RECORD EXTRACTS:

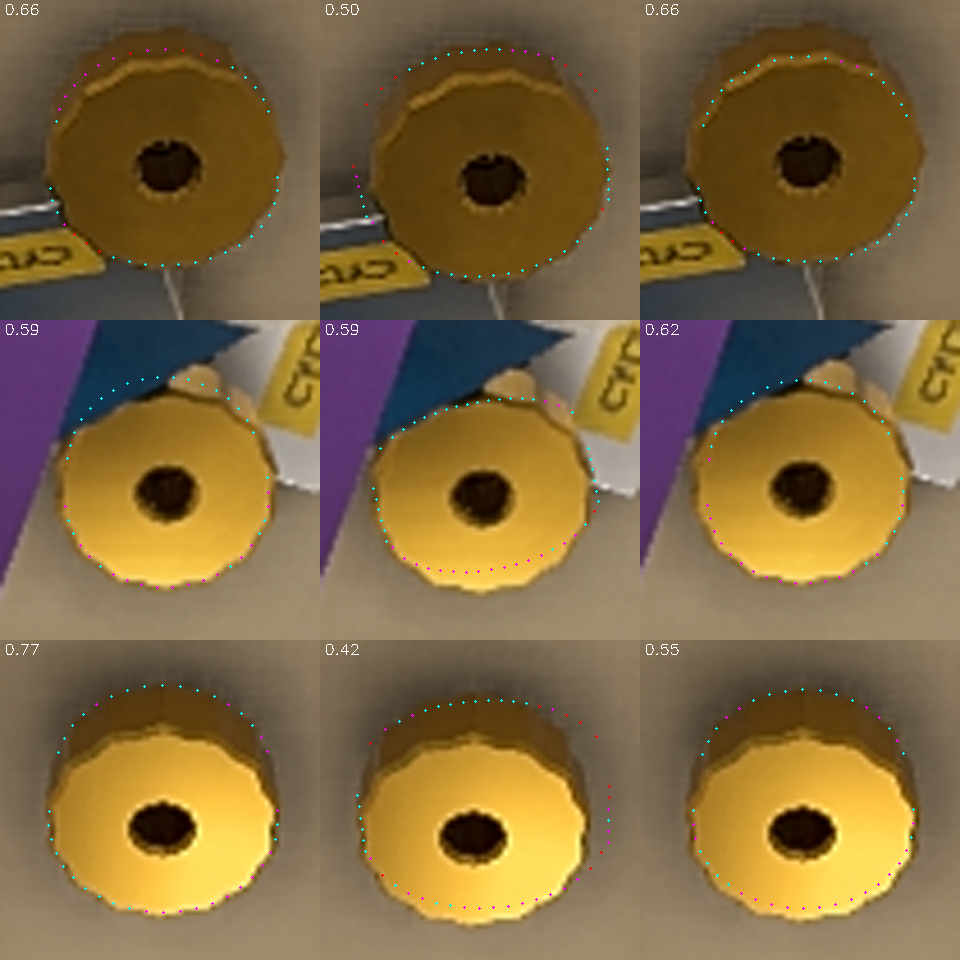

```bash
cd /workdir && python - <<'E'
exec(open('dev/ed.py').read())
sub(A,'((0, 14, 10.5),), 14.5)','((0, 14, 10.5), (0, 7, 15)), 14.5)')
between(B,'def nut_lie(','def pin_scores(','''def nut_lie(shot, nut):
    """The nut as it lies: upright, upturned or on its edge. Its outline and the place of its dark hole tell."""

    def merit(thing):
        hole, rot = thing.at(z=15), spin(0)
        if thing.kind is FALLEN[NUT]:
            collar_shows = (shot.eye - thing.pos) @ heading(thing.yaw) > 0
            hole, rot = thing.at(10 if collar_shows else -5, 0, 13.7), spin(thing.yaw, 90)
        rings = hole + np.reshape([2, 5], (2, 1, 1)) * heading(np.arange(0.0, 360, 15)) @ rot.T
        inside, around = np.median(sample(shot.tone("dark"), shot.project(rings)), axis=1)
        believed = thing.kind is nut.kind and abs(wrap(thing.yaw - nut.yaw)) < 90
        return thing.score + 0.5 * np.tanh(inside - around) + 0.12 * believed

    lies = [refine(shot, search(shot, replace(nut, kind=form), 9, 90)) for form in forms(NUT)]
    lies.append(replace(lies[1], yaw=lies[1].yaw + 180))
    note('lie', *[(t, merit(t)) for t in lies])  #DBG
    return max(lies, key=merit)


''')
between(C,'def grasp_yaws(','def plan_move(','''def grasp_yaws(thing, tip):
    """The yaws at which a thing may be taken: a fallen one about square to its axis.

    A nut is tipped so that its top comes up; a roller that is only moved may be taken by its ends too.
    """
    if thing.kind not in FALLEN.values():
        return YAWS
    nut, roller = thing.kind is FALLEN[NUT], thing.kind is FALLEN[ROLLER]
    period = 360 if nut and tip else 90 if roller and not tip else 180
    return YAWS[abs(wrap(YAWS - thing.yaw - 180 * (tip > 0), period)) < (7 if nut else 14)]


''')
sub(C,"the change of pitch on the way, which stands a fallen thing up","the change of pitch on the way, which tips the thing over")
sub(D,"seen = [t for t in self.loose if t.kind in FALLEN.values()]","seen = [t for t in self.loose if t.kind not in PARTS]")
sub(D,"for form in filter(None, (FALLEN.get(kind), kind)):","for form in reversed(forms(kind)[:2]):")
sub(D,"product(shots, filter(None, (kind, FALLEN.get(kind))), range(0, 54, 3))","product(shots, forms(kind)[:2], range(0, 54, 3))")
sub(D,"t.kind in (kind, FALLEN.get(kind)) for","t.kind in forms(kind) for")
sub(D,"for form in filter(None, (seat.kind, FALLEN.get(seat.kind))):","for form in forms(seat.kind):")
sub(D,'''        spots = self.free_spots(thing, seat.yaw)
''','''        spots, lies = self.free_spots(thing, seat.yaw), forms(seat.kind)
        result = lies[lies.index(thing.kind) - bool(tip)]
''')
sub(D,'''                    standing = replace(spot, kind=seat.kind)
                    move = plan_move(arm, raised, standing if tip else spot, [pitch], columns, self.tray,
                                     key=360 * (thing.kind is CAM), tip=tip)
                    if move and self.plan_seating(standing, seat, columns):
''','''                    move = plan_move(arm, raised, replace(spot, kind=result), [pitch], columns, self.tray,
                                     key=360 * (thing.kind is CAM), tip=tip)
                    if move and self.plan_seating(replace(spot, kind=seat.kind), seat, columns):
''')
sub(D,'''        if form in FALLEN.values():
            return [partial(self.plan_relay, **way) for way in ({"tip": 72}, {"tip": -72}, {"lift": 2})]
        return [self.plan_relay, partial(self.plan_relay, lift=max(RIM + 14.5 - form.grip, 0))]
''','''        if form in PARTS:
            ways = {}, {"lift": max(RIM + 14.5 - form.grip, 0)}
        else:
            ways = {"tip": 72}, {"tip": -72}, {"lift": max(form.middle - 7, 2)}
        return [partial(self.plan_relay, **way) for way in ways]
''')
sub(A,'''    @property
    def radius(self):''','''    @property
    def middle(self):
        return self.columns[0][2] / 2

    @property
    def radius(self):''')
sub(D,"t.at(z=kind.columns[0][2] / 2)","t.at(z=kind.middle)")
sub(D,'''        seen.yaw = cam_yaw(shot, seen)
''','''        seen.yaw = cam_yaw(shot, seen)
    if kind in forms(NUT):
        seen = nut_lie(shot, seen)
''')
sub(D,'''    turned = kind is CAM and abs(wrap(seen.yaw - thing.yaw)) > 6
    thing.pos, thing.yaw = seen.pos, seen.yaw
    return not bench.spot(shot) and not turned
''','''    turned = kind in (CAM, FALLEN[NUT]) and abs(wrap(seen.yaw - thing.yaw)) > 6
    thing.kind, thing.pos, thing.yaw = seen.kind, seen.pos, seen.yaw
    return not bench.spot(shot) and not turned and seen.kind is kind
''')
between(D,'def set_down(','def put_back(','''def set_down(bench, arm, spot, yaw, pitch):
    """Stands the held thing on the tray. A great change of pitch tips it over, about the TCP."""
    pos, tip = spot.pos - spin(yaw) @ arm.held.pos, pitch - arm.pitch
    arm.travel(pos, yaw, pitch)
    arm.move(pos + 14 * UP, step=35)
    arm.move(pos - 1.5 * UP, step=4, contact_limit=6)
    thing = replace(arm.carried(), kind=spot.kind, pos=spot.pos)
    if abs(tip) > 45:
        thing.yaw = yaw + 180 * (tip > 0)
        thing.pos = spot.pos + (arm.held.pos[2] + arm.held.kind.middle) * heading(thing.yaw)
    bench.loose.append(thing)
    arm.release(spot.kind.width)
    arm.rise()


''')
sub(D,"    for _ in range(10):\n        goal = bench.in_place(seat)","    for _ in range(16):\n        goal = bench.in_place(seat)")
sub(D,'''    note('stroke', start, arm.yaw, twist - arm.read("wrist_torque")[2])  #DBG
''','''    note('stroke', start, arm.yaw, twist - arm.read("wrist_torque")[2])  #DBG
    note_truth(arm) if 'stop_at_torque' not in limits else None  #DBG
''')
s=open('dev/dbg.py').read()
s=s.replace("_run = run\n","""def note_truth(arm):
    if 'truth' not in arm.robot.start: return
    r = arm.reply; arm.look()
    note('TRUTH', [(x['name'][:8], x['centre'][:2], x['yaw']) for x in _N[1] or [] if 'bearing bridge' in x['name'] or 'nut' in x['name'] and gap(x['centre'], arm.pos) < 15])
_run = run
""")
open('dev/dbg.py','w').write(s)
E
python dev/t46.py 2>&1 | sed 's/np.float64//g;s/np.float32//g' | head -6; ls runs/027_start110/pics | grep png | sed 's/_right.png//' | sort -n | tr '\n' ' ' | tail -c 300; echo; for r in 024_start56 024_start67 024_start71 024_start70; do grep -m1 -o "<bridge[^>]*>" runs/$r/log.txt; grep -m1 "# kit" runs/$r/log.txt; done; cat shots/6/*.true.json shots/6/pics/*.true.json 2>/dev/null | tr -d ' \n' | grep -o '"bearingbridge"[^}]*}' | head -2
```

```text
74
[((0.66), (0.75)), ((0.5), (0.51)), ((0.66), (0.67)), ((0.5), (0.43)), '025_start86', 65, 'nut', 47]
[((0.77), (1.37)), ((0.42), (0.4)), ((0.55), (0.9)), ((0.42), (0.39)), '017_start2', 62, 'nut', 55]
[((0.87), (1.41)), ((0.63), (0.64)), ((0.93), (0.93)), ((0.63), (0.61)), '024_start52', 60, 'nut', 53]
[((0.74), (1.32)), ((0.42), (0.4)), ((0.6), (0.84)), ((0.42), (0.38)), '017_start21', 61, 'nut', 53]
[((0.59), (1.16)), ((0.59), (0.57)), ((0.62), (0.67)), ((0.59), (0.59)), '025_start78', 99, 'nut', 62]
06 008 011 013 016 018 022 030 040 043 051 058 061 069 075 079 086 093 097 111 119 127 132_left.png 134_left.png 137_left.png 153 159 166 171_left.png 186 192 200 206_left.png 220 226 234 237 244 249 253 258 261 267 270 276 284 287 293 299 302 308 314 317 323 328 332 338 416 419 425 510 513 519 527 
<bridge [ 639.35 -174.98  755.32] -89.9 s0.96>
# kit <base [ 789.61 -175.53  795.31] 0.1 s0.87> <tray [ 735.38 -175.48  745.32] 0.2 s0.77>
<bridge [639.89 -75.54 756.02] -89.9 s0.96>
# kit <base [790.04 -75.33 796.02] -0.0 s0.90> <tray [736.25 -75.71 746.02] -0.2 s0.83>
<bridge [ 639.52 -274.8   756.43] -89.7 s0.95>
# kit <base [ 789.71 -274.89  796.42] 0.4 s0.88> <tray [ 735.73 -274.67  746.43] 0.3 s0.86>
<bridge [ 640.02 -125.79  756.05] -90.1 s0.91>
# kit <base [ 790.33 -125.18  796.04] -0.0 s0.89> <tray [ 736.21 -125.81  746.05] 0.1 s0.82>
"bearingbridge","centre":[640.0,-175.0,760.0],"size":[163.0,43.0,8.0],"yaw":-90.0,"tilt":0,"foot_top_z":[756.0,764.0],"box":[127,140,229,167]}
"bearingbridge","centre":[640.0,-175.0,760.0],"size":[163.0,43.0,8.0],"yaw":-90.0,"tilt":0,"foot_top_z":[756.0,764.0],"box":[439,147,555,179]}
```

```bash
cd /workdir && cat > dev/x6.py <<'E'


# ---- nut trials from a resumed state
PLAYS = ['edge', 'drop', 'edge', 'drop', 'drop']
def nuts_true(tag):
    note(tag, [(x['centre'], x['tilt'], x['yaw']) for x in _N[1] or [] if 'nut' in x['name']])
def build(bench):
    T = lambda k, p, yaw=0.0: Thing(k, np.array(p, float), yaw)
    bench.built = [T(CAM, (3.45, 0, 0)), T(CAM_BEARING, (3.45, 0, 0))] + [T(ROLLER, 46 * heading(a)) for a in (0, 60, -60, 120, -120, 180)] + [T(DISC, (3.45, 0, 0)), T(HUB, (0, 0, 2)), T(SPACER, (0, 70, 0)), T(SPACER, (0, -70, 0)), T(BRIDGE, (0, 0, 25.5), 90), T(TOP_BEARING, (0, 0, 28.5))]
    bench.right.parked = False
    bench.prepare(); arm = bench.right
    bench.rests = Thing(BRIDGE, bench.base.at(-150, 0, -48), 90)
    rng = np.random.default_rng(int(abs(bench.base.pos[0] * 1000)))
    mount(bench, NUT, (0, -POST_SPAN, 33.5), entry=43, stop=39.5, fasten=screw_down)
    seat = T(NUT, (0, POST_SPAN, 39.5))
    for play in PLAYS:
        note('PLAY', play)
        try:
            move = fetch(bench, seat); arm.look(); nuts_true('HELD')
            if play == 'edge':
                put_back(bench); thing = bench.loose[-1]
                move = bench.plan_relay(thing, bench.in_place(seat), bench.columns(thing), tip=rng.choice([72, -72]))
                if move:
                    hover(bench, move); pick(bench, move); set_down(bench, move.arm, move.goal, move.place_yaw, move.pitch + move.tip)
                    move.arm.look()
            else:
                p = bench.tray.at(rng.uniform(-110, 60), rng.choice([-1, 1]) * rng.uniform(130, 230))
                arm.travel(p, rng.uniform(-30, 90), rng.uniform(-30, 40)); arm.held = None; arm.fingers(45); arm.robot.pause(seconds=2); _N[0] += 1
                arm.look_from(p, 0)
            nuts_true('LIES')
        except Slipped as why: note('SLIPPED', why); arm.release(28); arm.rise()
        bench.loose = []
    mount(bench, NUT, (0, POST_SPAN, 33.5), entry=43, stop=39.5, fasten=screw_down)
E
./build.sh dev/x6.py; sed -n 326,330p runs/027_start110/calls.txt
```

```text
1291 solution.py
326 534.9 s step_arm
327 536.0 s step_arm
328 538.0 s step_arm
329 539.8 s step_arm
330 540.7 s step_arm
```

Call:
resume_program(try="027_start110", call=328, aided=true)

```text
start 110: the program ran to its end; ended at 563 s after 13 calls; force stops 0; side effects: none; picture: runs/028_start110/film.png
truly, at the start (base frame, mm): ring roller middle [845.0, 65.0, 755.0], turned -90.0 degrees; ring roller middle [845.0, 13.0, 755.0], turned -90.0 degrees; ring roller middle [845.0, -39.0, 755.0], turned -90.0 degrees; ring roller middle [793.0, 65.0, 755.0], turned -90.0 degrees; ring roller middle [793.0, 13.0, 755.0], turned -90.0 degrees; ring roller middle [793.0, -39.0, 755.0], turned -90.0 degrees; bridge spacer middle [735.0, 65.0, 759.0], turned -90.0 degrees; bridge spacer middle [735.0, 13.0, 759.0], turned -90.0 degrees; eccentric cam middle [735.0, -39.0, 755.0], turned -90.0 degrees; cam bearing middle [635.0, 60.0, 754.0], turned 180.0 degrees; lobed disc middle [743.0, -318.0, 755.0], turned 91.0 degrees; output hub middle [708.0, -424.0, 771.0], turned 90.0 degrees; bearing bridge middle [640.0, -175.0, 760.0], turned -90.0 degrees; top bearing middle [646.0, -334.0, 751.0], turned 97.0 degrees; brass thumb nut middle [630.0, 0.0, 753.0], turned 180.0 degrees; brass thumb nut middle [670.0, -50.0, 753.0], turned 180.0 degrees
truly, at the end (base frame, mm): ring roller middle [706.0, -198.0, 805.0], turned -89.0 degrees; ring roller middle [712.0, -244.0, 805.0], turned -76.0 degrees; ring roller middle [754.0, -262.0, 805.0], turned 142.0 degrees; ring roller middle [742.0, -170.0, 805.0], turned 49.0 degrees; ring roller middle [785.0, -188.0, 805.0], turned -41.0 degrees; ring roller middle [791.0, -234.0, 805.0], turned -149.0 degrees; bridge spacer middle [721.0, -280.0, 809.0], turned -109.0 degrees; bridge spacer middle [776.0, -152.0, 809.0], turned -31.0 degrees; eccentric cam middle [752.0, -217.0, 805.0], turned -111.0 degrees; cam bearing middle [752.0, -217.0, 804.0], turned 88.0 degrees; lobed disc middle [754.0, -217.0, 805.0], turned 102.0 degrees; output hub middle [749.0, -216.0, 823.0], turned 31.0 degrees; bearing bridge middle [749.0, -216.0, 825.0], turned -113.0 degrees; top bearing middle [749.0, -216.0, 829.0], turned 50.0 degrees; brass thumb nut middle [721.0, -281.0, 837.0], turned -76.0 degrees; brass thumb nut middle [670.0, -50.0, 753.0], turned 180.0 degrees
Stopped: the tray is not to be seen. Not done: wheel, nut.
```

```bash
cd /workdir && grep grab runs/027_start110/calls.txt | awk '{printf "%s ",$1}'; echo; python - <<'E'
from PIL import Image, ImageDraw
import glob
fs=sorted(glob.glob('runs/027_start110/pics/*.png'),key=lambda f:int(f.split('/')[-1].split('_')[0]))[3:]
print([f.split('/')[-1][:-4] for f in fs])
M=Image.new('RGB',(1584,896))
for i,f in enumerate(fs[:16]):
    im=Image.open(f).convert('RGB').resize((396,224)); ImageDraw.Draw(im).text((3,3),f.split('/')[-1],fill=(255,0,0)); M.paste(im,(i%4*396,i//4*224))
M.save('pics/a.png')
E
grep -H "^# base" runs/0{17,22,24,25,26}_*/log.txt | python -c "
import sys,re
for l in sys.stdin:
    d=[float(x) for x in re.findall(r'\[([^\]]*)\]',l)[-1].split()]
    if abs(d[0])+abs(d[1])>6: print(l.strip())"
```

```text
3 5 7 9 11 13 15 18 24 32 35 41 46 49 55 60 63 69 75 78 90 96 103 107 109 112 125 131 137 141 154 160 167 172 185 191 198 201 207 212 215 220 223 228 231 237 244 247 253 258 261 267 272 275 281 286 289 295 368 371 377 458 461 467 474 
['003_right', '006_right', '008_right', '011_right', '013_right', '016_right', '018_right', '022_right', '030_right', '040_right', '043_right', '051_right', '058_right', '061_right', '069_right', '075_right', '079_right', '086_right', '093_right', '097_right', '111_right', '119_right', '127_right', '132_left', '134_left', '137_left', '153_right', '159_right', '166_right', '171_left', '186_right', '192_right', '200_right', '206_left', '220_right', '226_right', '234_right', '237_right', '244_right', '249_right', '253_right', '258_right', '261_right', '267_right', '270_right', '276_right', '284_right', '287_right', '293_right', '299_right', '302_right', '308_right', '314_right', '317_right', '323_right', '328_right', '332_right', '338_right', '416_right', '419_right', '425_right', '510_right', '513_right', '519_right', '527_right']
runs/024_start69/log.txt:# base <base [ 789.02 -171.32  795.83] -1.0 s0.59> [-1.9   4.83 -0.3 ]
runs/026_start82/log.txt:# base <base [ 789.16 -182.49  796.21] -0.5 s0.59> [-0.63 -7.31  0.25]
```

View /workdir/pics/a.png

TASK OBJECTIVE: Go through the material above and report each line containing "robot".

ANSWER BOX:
    if 'truth' not in arm.robot.start: return
                arm.travel(p, rng.uniform(-30, 90), rng.uniform(-30, 40)); arm.held = None; arm.fingers(45); arm.robot.pause(seconds=2); _N[0] += 1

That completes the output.